鬼の妖も一つ目の妖も私に近づき、頭を撫でてって言う感じで見つめてきた。なんて可愛い目だ。私は二人の頭も撫でた。鬼の妖は小さな角の周りにふさふさの髪が生えている。撫でると案外柔らかい髪をしていた。一つ目の妖の頭はつるつるだ。撫でるとお肌すべすべだった。
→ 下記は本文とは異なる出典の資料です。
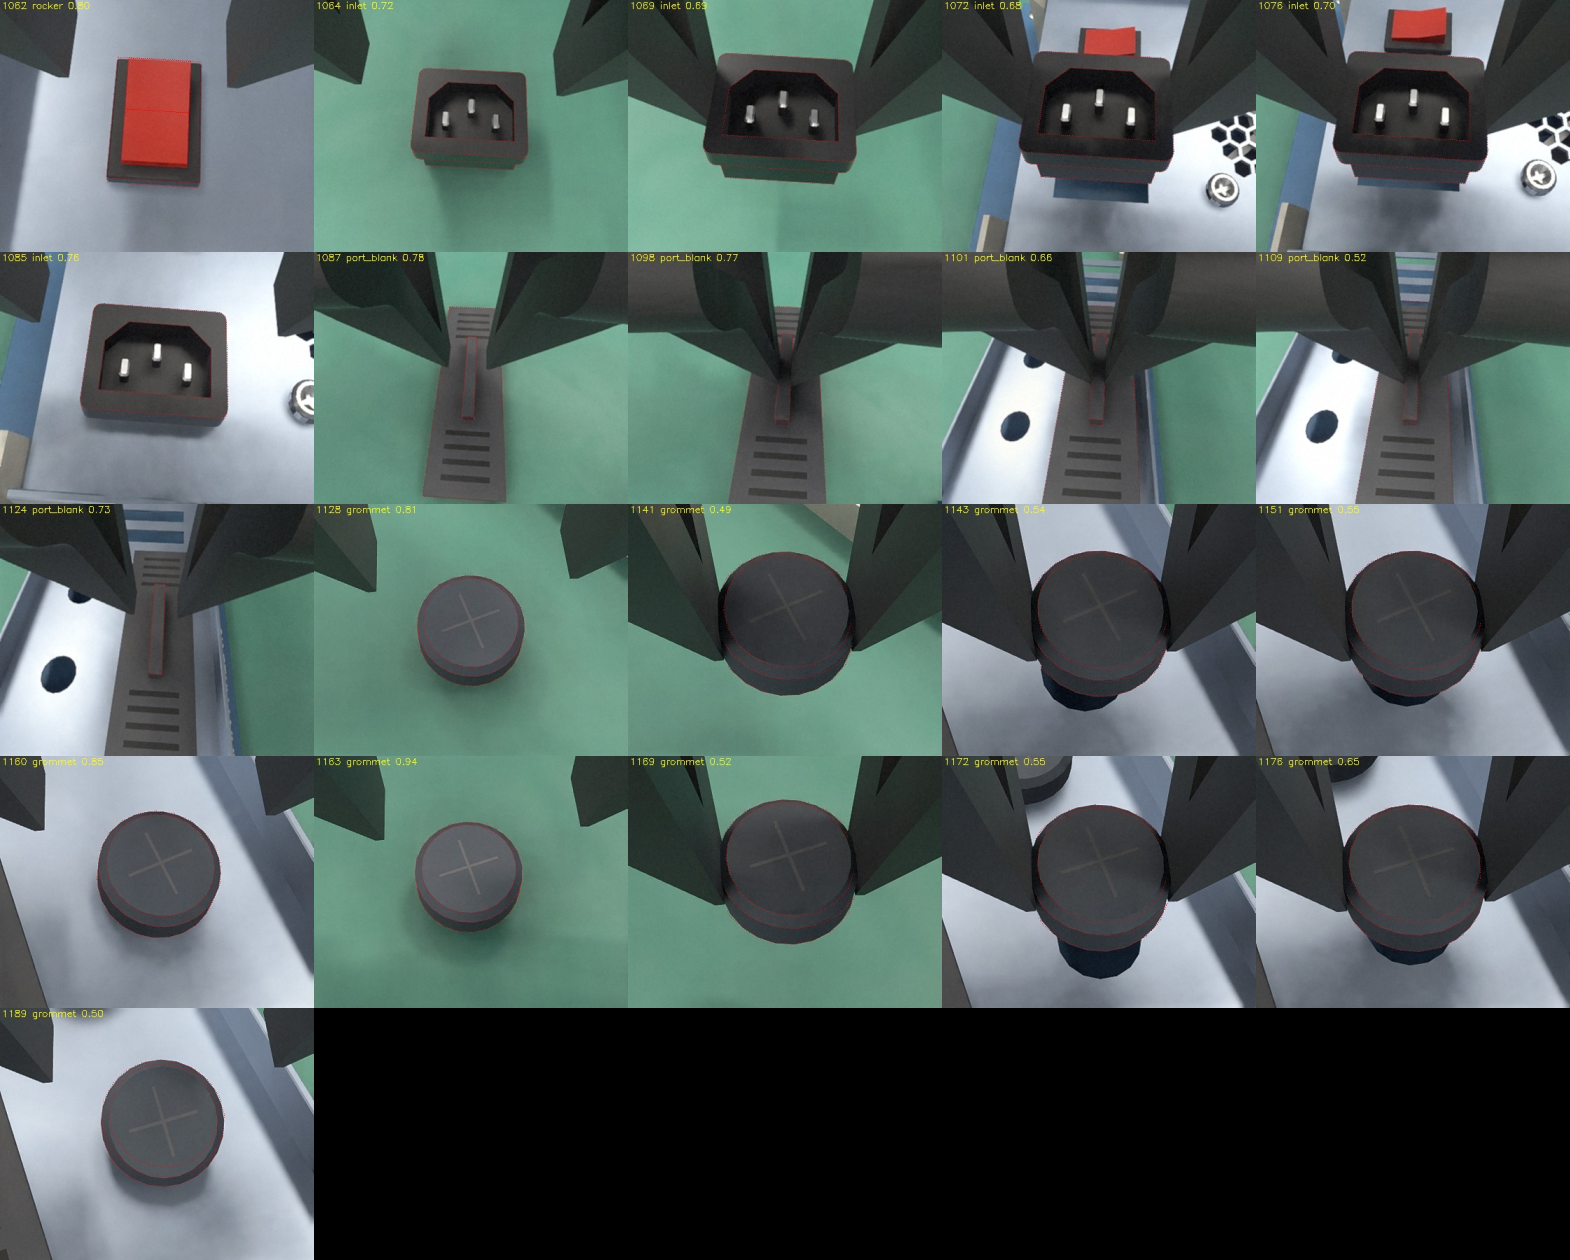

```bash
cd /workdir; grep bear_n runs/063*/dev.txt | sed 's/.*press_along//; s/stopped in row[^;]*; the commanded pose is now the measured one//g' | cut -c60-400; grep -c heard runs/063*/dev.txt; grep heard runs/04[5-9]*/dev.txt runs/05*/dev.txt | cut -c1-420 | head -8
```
おもしろ~~い!
「は~あ、美鈴は妖を懐柔するのがうまいなあ」
琥珀はちょっと呆れた風にそう言ってから、はははと笑った。
「この子たちはこれからどうするの?」
「山吹の仕事をしばらくは手伝わせよう。そのあとは山でおとなしく暮らすようにすればいい」
「子どものままでいるの?それともまた怖い妖に戻っちゃう?」
「山が龍神の力で護られている限り、このままの可愛い妖だ」
「良かった!このまんまなんだ!3匹とも可愛いんだもん。あ、でも、もう会えなくなっちゃうよね…」
「寂しがるな、美鈴。エネルギーを飛ばせば会える。妖には龍の姿は見えるはずだ」
「そうか…。琥珀と一緒に龍になって飛ぶってこと?」
「そうだ」
「美鈴様の姿を見たり、頭を撫でてもらうことはできないんですね」
山吹が寂しそうにそうボソッと言った。でも、琥珀はそんな山吹の頭を撫でながら、
「早くに一人前の神使になり、神の世界に来い。そうしたら美鈴の世話もできるぞ」
と山吹に優しく言った。山吹はまた嬉しそうに尻尾を振った。
琥珀が妖たちに優しい。そんな琥珀のエネルギーを感じ、私まで幸せに包まれた。